Some other major sites that make use of this “out of wallet” technique include government sites like that of the Social Security Administration and the annualcreditreport.com site where people can obtain their free credit report once a year. Again, this makes it convenient to set up the account (since you can do it from the comfort of your home at any time) but far less secure (since it can be done from anywhere by someone who has access to enough information).
As well, many sites will make use of similar types of information if a user claims to have forgotten his/her password. Resetting a password allows the person accessing the account to both gain access to whatever is available via that login and lock the legitimate user out of the account.
Steps Individuals Should Take to Protect Themselves
This issue is not unique and it’s not limited to tax related information or the IRS. And, as the ability to infiltrate the IRS site shows, the criminals are figuring out how to work around techniques that are “easy” for people to understand and/or convenient (so I can get my information now). Whether we like it or not, individuals need to take more responsibility for protecting themselves.
Advisers may want to educate clients on the use of “two-factor” authentication for sites that offer the option. In such cases the site normally requires, in addition to the username and password, that the user give the site a unique one time code that is sent to the user as an SMS or generated by an application (like Google Authenticator) that runs on the user’s phone. Use of second factor authentication greatly complicates any attempt by a criminal to make use of username/password combinations.
Adviser also should strongly caution clients about the risks of “reusing” passwords on multiple sites. While there may be little concern about a third party gaining access to a client’s account on a blog devoted to rugby, if that same username password combination is also used to access the client’s bank’s site, a criminal who gains access to the rugby site’s list of usernames and passwords can make use of that to access the bank account. And, quite often, there simply won’t be strong protections for the password database on sites like the rugby blog, often because the blog is simply a site being run by a rugby (or needlepoint, etc.) enthusiast in his/her spare time.

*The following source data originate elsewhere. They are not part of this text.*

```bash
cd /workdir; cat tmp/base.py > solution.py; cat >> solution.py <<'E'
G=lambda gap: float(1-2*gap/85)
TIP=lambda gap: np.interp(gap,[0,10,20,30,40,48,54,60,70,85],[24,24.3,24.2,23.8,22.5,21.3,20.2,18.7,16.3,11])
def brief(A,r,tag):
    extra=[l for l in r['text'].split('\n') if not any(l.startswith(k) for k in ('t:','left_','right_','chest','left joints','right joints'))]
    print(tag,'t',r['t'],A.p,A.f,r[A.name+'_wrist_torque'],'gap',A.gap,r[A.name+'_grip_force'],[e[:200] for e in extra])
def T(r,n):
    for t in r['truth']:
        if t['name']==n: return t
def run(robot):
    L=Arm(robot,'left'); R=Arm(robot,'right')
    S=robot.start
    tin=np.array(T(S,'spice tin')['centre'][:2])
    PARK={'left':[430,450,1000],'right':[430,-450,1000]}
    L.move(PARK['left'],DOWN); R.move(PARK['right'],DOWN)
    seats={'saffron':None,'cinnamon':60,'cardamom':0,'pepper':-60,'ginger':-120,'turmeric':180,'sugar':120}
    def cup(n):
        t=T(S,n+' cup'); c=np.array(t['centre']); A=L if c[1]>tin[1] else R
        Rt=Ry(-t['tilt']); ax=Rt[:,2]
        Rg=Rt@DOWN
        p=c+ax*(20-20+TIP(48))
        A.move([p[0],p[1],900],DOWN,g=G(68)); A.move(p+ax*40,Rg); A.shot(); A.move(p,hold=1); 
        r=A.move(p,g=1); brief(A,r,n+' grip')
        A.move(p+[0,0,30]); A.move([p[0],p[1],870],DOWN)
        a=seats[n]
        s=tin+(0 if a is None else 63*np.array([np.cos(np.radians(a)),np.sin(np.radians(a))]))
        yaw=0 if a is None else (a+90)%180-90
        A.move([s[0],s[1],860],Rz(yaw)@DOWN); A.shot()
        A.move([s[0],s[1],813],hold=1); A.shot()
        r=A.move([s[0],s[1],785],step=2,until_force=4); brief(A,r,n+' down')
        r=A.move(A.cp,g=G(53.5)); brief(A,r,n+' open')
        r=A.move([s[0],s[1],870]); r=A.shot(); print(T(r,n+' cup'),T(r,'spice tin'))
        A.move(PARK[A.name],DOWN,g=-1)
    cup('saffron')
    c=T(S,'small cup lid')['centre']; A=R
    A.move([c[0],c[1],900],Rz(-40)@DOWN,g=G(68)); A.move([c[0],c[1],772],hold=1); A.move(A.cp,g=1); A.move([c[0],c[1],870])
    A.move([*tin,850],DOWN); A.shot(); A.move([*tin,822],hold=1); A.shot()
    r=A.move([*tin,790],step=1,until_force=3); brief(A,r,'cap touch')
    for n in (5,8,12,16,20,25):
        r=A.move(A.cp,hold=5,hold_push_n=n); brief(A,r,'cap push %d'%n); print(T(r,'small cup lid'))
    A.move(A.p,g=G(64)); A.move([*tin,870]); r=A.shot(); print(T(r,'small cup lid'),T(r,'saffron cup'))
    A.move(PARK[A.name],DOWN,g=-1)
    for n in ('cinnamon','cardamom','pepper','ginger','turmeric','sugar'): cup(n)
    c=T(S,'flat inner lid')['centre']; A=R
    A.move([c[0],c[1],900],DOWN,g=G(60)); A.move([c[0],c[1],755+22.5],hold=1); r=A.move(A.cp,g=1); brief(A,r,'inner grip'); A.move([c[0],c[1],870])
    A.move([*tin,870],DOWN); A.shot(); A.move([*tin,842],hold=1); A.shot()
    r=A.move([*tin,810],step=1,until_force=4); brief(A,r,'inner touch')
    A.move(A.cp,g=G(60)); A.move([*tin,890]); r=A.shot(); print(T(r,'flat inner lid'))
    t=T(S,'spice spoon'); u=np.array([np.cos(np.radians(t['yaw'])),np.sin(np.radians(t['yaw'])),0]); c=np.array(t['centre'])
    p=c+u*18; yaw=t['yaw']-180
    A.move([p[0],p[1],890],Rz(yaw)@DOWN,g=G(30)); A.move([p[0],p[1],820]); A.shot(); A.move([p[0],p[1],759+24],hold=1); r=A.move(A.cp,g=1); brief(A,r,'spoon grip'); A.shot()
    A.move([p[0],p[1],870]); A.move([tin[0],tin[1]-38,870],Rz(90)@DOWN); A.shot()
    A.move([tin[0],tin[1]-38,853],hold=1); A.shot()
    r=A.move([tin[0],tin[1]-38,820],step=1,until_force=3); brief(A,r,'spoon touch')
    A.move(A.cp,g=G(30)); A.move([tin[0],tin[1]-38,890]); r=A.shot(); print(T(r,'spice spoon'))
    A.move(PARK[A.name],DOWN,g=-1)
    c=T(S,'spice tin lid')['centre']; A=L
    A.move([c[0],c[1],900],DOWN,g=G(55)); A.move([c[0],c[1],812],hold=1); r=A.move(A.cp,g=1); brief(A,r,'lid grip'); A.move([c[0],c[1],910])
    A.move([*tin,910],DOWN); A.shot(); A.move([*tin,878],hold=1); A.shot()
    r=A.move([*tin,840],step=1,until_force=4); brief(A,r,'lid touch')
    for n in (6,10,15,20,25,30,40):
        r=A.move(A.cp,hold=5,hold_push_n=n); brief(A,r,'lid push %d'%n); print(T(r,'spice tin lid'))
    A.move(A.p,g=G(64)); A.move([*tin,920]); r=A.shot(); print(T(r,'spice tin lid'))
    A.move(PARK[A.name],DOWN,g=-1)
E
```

In particular advisers who maintain portals that allow clients to access information (like tax returns) should be sure to advise clients to not use a password for your firm’s site that is used anywhere else. Because, unfortunately, if the client’s data is accessed by a third party making use of the password from the rugby site the news story will be, like the one for the IRS, that clients of your firm had data accessed by unauthorized third parties.
Similarly, clients should also be aware of the risks of using “poor” or short passwords that can be either easily guessed (password is a bad password—and simply changing the letter o to a zero doesn’t really improve things).